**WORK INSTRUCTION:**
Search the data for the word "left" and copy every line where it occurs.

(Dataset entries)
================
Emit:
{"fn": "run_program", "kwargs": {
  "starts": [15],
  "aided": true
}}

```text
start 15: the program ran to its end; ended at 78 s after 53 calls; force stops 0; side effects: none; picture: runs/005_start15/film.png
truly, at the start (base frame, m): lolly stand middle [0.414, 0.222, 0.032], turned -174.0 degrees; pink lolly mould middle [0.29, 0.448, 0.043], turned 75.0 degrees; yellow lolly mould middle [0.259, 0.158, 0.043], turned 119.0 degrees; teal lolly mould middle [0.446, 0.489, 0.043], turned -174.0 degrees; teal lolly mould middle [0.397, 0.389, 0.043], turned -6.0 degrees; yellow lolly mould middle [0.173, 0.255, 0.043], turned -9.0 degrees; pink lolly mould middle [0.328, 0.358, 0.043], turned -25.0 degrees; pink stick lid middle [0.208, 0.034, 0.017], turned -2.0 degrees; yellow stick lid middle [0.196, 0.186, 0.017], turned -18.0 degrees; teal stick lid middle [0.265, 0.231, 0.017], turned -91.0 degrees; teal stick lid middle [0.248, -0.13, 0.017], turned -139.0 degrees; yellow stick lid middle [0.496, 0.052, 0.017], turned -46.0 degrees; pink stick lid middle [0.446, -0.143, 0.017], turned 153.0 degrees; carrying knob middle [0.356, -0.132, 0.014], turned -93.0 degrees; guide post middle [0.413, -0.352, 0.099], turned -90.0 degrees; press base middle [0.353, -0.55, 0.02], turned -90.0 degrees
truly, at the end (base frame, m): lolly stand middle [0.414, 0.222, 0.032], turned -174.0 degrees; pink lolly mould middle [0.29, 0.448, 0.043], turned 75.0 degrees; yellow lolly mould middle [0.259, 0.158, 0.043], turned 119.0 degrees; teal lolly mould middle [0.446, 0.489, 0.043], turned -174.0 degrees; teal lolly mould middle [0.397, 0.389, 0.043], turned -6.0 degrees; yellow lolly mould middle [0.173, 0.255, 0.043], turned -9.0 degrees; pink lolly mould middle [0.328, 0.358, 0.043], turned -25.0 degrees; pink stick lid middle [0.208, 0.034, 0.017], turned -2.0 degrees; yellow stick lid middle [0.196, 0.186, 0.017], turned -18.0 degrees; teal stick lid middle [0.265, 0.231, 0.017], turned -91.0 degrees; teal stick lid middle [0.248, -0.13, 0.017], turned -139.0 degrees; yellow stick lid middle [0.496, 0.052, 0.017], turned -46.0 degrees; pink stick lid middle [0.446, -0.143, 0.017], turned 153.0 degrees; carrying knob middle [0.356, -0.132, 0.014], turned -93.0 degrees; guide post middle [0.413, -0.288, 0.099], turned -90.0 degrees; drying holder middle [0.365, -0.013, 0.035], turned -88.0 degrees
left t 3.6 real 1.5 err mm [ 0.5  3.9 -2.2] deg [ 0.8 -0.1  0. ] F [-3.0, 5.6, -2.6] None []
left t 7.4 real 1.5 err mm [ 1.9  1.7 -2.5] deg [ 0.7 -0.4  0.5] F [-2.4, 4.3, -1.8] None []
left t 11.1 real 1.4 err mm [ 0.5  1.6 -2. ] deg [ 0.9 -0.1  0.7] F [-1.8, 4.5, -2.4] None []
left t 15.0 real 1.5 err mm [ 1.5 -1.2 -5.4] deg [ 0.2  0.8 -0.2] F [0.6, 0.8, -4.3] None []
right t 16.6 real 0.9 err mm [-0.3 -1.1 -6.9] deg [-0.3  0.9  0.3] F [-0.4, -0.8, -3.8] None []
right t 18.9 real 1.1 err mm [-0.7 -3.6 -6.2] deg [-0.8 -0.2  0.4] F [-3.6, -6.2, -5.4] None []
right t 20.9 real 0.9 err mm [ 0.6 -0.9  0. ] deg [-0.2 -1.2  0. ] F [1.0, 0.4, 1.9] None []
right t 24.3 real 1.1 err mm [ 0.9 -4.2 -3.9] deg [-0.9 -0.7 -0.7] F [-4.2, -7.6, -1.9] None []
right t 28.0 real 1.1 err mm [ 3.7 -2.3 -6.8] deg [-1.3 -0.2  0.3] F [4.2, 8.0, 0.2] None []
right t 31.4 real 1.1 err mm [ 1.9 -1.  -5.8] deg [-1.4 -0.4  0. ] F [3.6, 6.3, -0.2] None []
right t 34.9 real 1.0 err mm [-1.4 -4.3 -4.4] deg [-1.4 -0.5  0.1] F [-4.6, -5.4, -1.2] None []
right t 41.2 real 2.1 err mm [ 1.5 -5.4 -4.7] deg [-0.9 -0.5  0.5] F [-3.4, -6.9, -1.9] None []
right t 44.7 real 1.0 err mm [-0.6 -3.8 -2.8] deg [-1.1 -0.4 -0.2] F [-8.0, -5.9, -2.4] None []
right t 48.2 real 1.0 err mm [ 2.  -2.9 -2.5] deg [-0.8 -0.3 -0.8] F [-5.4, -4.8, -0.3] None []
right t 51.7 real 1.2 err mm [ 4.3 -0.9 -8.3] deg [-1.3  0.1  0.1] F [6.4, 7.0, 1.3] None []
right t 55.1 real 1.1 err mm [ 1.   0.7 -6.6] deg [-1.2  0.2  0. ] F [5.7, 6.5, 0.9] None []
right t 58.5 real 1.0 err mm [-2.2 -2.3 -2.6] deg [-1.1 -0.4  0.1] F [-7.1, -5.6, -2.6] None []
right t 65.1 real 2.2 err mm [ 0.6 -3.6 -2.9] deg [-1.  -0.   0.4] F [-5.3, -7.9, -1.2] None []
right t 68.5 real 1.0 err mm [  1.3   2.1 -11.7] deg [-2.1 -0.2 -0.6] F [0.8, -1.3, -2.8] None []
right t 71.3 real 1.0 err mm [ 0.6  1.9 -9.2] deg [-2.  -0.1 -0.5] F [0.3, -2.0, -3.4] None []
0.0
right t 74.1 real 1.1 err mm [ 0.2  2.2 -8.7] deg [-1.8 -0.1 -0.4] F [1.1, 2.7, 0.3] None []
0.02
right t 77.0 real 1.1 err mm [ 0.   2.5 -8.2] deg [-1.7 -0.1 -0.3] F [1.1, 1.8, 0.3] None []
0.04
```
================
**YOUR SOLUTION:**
left t 3.6 real 1.5 err mm [ 0.5  3.9 -2.2] deg [ 0.8 -0.1  0. ] F [-3.0, 5.6, -2.6] None []
left t 7.4 real 1.5 err mm [ 1.9  1.7 -2.5] deg [ 0.7 -0.4  0.5] F [-2.4, 4.3, -1.8] None []
left t 11.1 real 1.4 err mm [ 0.5  1.6 -2. ] deg [ 0.9 -0.1  0.7] F [-1.8, 4.5, -2.4] None []
left t 15.0 real 1.5 err mm [ 1.5 -1.2 -5.4] deg [ 0.2  0.8 -0.2] F [0.6, 0.8, -4.3] None []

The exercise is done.